An Extreme View

There is much that I want to say in this post. I am sure I will leave some things out, but it is is one of those rare Sunday afternoons that I write a post early before Monday morning, so we will just see what flows.

First, in this Political period fraught period with all kinds of messaging I just want to say that my favorite Politician of this time is Elizabeth Warren and my favorite Economist is Joseph E Stiglitz. Warren is a little younger than me and Stiglitz is about my age, people who have seen a thing or two. Warren did not carry the day in being the candidate, mainly because the Democrats, and probably rightly so with the close calls in swing states, wanted to put wining above policy. Stiglitz has and still is a big fighter for equality of opportunity as is Warren.

Some things to ponder as the new President gets ready..

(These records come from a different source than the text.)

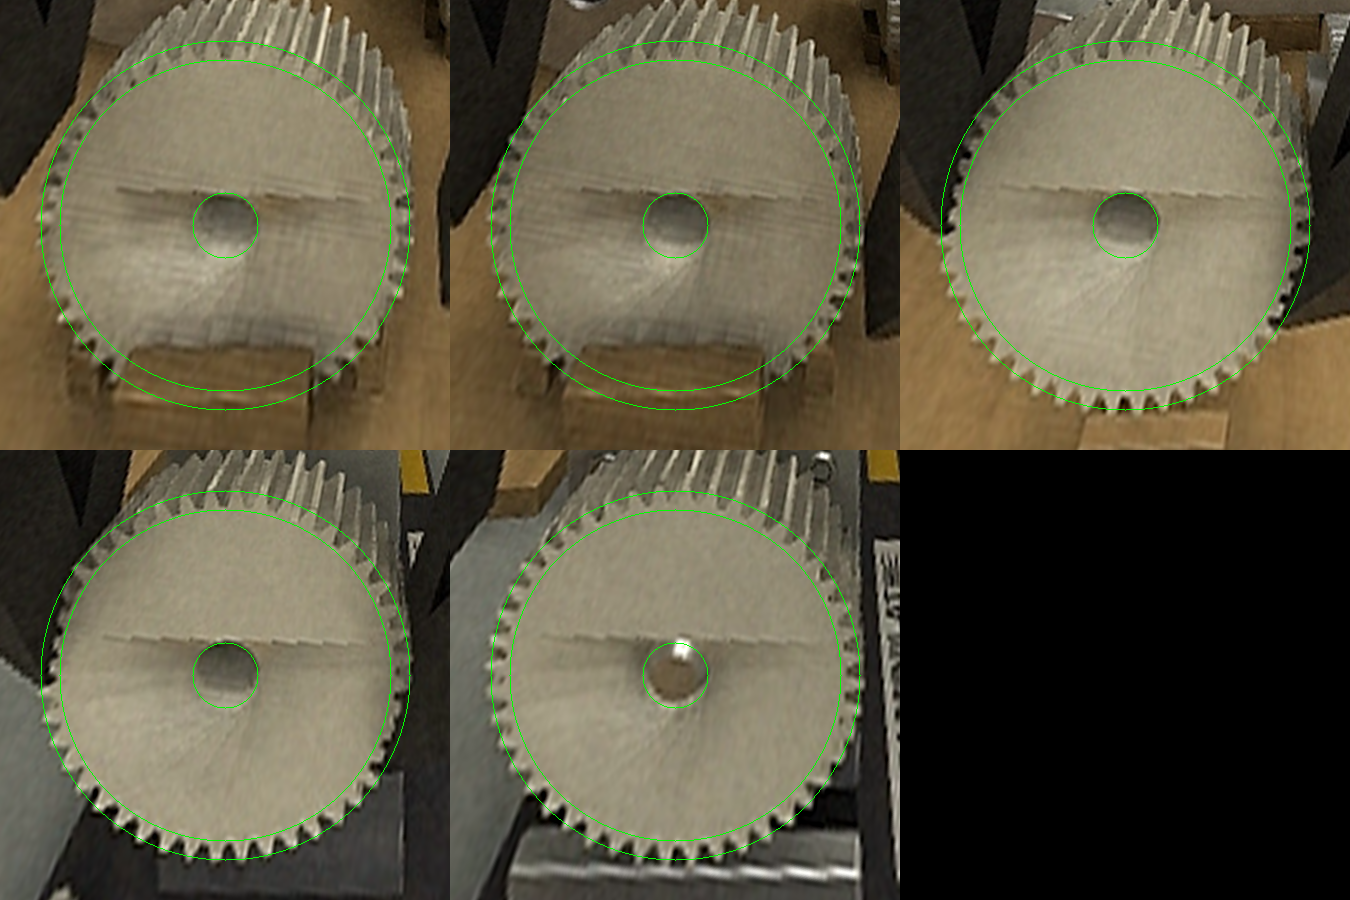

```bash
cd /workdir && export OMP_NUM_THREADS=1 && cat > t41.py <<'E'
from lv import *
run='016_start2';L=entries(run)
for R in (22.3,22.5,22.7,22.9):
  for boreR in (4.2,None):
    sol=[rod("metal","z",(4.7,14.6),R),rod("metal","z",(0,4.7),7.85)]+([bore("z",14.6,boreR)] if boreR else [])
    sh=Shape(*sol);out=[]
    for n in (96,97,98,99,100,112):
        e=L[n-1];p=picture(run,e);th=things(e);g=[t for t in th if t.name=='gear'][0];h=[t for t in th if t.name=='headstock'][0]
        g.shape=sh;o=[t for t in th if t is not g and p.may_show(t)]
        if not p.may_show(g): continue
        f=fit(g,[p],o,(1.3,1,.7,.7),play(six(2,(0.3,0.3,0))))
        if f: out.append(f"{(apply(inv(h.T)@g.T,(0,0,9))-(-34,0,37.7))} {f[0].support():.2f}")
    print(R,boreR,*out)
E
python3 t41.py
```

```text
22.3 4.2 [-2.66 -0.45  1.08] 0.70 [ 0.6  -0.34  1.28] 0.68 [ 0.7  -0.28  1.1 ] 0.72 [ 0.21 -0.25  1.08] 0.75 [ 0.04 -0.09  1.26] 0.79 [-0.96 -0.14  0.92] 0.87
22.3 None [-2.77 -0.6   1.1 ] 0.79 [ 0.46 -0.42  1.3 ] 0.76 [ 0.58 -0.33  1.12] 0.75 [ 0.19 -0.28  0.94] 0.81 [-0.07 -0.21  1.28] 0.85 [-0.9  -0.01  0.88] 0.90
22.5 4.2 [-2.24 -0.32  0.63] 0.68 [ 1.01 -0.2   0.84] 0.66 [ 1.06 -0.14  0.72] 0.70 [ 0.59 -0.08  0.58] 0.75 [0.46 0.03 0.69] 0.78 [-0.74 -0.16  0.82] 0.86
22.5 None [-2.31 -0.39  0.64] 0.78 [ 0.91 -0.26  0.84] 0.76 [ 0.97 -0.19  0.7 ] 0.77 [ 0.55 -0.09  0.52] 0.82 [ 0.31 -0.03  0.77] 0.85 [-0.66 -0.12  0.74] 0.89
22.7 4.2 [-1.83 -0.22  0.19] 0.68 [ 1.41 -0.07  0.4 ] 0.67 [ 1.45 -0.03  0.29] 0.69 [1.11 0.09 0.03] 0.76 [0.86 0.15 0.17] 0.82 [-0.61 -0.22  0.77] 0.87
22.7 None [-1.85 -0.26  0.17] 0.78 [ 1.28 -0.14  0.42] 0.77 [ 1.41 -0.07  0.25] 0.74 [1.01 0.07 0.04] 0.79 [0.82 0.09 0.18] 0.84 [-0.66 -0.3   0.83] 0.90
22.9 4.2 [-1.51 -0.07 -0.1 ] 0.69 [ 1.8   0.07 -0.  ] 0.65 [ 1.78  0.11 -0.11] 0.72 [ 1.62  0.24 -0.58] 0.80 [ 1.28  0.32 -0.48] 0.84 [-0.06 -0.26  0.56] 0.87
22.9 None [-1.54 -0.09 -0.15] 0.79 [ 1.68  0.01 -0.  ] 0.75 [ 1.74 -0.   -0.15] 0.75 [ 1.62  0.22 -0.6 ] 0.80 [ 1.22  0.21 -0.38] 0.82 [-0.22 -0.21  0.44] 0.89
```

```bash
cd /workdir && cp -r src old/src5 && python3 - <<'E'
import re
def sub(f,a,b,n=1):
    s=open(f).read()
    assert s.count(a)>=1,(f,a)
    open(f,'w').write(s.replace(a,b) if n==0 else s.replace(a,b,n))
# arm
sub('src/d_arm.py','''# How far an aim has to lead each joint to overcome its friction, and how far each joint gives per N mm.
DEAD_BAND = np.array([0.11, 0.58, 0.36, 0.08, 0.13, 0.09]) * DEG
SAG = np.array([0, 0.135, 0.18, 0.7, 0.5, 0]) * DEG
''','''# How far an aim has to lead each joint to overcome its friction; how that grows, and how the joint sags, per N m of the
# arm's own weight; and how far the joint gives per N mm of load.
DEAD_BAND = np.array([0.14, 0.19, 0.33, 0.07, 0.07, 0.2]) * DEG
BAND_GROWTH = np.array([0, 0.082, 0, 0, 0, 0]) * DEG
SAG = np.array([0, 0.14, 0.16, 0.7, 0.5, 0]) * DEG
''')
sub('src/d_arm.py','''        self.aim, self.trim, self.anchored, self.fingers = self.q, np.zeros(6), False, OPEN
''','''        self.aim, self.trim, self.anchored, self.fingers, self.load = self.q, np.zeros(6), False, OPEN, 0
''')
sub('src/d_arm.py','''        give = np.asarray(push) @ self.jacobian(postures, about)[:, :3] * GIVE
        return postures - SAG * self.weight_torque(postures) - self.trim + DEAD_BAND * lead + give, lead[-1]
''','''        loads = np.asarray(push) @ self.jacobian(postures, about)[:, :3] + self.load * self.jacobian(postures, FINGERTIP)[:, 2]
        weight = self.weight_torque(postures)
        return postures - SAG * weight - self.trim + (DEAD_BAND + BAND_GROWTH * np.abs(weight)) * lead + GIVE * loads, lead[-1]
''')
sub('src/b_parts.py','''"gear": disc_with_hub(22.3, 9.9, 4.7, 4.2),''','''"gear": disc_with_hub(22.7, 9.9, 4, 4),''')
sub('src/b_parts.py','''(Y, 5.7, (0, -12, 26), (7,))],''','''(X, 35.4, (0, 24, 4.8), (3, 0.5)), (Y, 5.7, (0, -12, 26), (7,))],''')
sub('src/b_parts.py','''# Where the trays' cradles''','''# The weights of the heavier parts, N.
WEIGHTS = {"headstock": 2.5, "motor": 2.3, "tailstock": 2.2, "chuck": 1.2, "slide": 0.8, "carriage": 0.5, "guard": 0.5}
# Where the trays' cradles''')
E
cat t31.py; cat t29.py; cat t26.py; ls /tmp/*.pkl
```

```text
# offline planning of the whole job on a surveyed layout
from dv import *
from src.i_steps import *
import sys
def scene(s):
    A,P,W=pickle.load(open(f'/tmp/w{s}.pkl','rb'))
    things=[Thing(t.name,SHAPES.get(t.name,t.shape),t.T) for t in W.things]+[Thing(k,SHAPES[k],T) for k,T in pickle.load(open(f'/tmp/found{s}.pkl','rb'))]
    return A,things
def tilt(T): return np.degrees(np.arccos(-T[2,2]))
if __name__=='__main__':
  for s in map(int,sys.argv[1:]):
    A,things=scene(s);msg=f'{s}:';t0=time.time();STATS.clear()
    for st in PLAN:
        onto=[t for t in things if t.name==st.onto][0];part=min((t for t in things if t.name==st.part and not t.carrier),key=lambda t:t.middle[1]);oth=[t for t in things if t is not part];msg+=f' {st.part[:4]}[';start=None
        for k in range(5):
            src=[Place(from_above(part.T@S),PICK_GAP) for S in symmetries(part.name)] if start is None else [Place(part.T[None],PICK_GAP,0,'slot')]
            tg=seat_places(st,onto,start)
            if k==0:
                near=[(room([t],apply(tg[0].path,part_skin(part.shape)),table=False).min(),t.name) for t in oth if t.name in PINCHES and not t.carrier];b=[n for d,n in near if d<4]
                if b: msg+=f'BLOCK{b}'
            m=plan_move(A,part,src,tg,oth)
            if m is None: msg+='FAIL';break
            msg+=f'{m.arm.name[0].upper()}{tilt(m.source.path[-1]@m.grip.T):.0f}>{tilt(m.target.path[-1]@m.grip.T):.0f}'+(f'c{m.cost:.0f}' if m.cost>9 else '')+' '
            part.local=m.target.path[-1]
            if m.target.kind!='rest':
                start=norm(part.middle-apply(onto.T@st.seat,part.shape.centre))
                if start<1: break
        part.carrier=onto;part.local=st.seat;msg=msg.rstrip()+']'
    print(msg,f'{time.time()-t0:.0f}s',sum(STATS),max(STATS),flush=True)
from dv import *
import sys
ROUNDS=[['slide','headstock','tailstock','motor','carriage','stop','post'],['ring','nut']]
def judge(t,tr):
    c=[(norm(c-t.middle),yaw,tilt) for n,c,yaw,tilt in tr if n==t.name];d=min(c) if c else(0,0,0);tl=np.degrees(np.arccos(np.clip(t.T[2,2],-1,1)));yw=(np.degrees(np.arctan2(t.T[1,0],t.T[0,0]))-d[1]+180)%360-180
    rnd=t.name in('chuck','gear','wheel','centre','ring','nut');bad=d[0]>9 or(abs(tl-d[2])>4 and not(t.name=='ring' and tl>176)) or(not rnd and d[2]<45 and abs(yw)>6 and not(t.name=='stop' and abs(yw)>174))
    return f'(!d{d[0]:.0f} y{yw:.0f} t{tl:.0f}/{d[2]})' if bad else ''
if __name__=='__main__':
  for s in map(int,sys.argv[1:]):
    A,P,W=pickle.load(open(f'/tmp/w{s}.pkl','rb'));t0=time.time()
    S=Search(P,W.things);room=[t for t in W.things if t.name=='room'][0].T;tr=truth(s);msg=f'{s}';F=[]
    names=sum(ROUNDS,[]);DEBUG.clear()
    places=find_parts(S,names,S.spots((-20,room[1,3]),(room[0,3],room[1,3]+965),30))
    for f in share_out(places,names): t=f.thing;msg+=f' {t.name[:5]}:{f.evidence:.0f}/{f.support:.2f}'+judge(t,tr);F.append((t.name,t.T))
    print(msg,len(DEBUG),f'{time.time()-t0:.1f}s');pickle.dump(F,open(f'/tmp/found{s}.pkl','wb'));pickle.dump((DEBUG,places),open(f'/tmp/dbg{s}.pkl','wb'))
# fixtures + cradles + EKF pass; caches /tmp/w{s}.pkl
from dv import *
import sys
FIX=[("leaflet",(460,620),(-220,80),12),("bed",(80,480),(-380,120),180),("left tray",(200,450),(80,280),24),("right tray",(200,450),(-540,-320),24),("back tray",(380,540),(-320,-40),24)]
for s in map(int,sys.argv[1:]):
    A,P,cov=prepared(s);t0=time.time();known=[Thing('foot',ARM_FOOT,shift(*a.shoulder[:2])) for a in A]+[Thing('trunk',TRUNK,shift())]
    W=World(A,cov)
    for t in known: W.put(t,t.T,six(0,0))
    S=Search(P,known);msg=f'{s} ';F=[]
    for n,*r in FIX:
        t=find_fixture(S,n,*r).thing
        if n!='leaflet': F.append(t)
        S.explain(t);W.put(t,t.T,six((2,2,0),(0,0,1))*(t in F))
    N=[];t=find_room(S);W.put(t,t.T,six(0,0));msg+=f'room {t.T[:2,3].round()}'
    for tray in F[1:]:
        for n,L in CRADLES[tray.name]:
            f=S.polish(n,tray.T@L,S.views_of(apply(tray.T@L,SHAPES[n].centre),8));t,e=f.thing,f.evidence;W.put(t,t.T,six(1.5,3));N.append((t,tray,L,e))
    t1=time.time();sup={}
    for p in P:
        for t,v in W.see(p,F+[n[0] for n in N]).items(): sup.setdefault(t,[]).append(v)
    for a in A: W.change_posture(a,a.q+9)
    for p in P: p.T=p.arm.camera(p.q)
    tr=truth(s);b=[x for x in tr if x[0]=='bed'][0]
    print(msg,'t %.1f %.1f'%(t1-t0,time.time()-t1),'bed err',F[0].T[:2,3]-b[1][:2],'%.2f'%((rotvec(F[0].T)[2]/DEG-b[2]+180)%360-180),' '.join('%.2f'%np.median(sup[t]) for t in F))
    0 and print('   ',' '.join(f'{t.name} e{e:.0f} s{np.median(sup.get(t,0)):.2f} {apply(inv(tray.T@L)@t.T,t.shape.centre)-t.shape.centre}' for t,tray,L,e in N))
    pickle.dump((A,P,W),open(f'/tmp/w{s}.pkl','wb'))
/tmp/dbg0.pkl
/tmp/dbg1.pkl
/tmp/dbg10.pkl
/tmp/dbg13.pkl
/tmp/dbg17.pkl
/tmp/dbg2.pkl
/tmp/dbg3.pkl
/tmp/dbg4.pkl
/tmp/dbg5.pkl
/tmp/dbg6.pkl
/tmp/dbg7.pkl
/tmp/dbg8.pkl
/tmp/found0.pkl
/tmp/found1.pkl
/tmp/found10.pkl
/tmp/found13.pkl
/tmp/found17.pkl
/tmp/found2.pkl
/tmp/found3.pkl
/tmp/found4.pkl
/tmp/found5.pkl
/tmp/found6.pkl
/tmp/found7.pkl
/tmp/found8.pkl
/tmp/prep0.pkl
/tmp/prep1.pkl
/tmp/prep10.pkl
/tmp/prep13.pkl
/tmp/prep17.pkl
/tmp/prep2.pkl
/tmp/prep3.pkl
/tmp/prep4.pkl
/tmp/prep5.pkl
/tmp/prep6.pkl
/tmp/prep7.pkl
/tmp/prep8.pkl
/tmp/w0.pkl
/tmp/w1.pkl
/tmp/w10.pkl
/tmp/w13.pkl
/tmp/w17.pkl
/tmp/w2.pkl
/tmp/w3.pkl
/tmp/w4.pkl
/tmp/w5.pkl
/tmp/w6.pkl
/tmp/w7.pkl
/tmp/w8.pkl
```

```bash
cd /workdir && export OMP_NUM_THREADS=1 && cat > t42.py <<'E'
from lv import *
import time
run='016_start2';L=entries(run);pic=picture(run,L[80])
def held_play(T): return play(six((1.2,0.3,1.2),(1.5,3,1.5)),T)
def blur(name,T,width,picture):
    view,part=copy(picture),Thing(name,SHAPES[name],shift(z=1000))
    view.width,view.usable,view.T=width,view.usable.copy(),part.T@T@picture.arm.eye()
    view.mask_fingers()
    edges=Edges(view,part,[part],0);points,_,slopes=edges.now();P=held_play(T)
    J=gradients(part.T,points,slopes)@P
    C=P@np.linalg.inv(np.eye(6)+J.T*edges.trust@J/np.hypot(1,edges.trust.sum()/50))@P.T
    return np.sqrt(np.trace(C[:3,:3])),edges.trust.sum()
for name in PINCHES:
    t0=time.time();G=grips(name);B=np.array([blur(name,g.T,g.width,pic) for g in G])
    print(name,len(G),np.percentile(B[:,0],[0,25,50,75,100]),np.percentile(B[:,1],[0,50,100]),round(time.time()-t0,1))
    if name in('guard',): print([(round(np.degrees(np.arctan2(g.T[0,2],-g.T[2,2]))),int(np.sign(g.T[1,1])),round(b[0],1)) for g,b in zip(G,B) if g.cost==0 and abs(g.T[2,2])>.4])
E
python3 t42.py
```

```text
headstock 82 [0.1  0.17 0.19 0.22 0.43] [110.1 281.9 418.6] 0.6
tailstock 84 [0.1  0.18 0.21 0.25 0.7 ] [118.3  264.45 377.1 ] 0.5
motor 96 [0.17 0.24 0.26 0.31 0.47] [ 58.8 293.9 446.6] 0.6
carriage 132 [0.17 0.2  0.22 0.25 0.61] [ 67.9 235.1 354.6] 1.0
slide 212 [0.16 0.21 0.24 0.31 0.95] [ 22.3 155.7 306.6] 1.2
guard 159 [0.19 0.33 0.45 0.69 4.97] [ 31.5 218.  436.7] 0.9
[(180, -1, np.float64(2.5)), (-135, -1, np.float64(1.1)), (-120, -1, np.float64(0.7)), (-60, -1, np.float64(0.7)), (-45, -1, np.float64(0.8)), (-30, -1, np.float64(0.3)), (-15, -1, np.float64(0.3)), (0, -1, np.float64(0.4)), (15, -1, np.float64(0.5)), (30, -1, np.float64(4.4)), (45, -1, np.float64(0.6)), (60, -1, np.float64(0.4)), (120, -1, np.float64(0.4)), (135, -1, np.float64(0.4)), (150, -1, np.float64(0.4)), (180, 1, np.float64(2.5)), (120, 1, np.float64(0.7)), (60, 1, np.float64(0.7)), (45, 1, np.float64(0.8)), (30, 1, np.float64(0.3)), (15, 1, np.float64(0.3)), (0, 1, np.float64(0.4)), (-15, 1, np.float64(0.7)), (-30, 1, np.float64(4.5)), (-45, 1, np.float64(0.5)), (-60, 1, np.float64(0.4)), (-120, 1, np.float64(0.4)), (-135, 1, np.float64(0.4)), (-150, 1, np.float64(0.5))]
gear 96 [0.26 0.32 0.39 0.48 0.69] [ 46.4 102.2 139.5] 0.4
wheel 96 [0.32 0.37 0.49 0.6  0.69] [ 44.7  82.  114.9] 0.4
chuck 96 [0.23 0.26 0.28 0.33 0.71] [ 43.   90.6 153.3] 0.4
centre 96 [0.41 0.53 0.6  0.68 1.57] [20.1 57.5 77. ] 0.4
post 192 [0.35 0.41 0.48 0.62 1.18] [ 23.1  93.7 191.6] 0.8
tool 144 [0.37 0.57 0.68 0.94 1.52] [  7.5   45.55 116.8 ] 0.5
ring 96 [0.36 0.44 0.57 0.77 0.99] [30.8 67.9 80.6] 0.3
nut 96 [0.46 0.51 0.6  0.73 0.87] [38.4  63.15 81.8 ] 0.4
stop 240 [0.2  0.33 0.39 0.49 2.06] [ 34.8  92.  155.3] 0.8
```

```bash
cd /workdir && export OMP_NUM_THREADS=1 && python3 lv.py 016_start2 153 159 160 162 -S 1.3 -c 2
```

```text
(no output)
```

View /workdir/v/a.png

  1. First who got the government money during the Trump era ? It will become clear at some point, but on a per person personal basis, it was undoubtedly not the little person.
  2. And secondly how does all the money manipulation and its many threads unravel.
  3. And most importantly how does the COVID pandemic end? The old normal is definitely not coming back in spite of all the push back, but what will the new normal look like?
  4. And what will happen with all the government debt and bailouts?

The Markets are at an Extreme Inflection point in my view..

In spite of all the election based happy market talk the past few days from big money people, and I might add the changing arguments, whether it was for a Trump win or a Biden win, that answer was always the market is going up. Until the very end, the big money betting crowd was betting against the polls and on a Trump win. When that didn’t happen the argument changed but the direction of their position talk did not.

Charts in the Shadows..

For me the reality will be measured against some charts that have been sitting in the shadows since October 2018 when the previous Macro cycle was forecast to end.. As long term readers know, I apply the long 18.6 year MACRO cycle measures to all my my views, even short term timing. In 2018 the Trump Tax cuts put a fire under the markets but in October 2018 the Macro cycle turned down on cue and dropped hard into December 2018. That should have resulted in generally a six year down trend (1/3 of cycle).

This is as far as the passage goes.